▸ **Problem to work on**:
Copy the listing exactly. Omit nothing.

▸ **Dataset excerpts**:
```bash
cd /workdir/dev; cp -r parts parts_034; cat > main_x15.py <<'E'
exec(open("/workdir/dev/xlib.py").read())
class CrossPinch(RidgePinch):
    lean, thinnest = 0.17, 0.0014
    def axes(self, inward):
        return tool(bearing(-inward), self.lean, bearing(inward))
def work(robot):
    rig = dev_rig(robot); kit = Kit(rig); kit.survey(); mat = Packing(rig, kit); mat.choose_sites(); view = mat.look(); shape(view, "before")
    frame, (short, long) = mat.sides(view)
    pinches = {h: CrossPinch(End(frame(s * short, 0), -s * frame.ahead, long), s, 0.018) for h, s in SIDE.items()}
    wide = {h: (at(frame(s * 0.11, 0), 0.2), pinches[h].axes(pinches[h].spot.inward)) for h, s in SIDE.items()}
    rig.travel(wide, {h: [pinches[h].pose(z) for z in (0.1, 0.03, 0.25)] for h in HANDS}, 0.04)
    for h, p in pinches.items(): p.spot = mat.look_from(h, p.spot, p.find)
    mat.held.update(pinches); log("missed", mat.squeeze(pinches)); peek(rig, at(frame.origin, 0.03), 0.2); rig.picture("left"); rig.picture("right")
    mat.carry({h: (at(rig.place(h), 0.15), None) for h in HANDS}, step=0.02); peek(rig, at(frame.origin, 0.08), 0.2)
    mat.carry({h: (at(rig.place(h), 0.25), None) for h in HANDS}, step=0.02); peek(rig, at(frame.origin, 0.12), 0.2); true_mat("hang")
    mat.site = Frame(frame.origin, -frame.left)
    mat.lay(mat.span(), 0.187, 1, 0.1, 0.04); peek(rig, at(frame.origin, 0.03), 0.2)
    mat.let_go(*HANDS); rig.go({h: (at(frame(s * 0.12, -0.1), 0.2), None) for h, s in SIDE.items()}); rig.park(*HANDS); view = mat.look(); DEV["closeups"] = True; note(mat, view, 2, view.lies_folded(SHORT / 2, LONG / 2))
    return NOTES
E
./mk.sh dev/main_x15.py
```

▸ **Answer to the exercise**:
```bash
cd /workdir/dev; cp -r parts parts_034; cat > main_x15.py <<'E'
exec(open("/workdir/dev/xlib.py").read())
class CrossPinch(RidgePinch):
    lean, thinnest = 0.17, 0.0014
    def axes(self, inward):
        return tool(bearing(-inward), self.lean, bearing(inward))
def work(robot):
    rig = dev_rig(robot); kit = Kit(rig); kit.survey(); mat = Packing(rig, kit); mat.choose_sites(); view = mat.look(); shape(view, "before")
    frame, (short, long) = mat.sides(view)
    pinches = {h: CrossPinch(End(frame(s * short, 0), -s * frame.ahead, long), s, 0.018) for h, s in SIDE.items()}
    wide = {h: (at(frame(s * 0.11, 0), 0.2), pinches[h].axes(pinches[h].spot.inward)) for h, s in SIDE.items()}
    rig.travel(wide, {h: [pinches[h].pose(z) for z in (0.1, 0.03, 0.25)] for h in HANDS}, 0.04)
    for h, p in pinches.items(): p.spot = mat.look_from(h, p.spot, p.find)
    mat.held.update(pinches); log("missed", mat.squeeze(pinches)); peek(rig, at(frame.origin, 0.03), 0.2); rig.picture("left"); rig.picture("right")
    mat.carry({h: (at(rig.place(h), 0.15), None) for h in HANDS}, step=0.02); peek(rig, at(frame.origin, 0.08), 0.2)
    mat.carry({h: (at(rig.place(h), 0.25), None) for h in HANDS}, step=0.02); peek(rig, at(frame.origin, 0.12), 0.2); true_mat("hang")
    mat.site = Frame(frame.origin, -frame.left)
    mat.lay(mat.span(), 0.187, 1, 0.1, 0.04); peek(rig, at(frame.origin, 0.03), 0.2)
    mat.let_go(*HANDS); rig.go({h: (at(frame(s * 0.12, -0.1), 0.2), None) for h, s in SIDE.items()}); rig.park(*HANDS); view = mat.look(); DEV["closeups"] = True; note(mat, view, 2, view.lies_folded(SHORT / 2, LONG / 2))
    return NOTES
E
./mk.sh dev/main_x15.py
```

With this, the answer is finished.